Everything You Need to Know About Travelling to Egypt

From cultural norms and etiquette to staying healthy, Egypt Escapes has put together some top tips; read on to learn more about how you can make the most out of your visit to this part of the world.

When Visiting Egypt Do I Need Any Vaccinations?

To ensure that you get all the necessary vaccinations, it is recommended that you consult your GP before you travel to Egypt. Some of the most highly recommended vaccinations include Rabies, Typhoid, Tetanus, Hepatitis A and Diphtheria.

How Safe is Egyptian Tap Water?

You may contract a stomach upset from drinking tap water in Egypt as it tends to be heavily chlorinated, otherwise it is generally safe. You will find that shops and eateries in the country usually stock bottled mineral water. This means that you can use the tap water for personal hygiene, i.e. showering and brushing your teeth.
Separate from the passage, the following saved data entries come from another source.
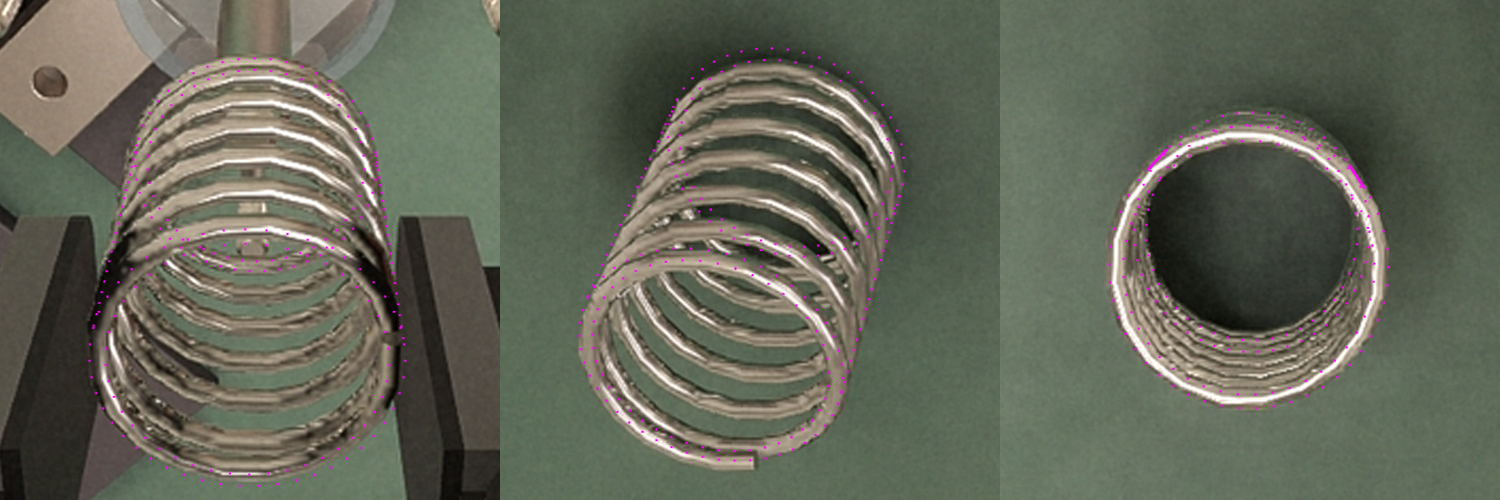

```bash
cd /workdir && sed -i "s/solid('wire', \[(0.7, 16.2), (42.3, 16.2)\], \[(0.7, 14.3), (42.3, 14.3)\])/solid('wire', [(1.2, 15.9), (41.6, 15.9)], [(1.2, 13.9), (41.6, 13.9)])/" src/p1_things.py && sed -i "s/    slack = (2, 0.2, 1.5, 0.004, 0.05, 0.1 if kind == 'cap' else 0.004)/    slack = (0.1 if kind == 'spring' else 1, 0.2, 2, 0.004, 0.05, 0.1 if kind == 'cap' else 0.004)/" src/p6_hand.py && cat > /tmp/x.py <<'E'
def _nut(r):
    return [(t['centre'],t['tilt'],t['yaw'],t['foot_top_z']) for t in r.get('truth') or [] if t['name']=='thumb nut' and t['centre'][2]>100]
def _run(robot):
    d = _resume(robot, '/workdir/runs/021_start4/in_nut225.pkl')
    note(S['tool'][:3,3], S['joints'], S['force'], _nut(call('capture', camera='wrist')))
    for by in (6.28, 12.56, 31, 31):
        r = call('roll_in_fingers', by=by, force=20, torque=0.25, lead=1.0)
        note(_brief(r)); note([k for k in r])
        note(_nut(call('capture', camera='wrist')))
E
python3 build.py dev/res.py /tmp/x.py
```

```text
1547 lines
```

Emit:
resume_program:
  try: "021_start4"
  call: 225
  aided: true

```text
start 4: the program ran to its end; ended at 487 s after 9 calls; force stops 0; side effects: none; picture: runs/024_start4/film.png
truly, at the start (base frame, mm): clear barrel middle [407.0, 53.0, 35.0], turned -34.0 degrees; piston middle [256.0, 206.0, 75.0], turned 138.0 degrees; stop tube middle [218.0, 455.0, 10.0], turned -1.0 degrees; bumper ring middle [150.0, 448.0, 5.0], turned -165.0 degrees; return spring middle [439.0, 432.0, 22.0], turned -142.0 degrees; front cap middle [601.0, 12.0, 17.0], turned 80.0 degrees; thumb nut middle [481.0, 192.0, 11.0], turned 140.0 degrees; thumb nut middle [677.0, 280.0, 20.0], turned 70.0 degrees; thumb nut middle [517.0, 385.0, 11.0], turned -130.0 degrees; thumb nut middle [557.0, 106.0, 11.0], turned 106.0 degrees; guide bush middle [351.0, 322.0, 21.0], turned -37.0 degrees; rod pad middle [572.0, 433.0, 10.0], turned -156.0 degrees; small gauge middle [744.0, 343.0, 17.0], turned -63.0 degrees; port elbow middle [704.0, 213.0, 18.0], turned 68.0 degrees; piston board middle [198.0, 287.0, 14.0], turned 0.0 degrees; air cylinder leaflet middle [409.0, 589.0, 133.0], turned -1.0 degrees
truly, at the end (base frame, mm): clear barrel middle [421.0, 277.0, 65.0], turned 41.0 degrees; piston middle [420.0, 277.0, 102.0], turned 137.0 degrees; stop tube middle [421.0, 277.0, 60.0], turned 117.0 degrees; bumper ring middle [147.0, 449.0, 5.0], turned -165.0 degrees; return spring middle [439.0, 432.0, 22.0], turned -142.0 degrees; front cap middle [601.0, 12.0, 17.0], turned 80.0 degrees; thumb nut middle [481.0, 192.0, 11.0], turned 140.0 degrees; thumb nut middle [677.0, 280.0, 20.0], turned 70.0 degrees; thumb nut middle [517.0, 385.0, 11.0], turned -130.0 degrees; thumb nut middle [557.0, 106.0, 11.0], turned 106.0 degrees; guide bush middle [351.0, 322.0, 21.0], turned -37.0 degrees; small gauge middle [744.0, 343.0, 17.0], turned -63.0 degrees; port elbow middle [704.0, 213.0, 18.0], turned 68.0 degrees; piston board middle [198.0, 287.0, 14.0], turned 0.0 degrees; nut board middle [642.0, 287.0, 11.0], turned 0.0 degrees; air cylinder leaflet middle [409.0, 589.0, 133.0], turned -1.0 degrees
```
Characteristics of Egyptian Cuisine

Egyptian cuisine, with its juicy grilled meats, vegetables and fish is quite appealing to most people; however, it is important for travellers to exercise some caution to avoid stomach issues caused by the local food during their holiday. Unless you are eating at one of the top hotels, cruise liners or restaurants, it is best to avoid salads as the tap water, which has a lot of chlorine, can cause stomach upsets. More importantly, travellers should avoid any food that appears to have been sitting for an extended period, and only eat piping hot dishes as this shows that the food has been properly cooked.

Is It Normal to Haggle for Prices?

When it comes to shopping in Egyptian markets and shopping centres, haggling and bargaining are quite normal. To ensure that there is room for haggling, before both parties can agree on a price that suits them both, traders usually quote inflated prices for their wares. To avoid being taken advantage of, you should have a maximum price in mind and then raise your initial offer slowly to this level.

Notable Egyptian Wares to Buy

You will find all sorts of wares in Egypt. While you will find a variety of small bazaars and souks in the smaller towns, the cavernous Khan al-Khalili bazaar in Cairo is littered with all sorts of regular as well as distinctly unique items. From genuine papyrus, Egyptian cotton clothing and sheets and leatherwear to mirrors, brass wear, mosaic lamps, marble and alabaster fashioned Pharaonic items, hand crafted sheesha pipes and backgammon boards, there is a huge variety of things travellers can buy in Egypt.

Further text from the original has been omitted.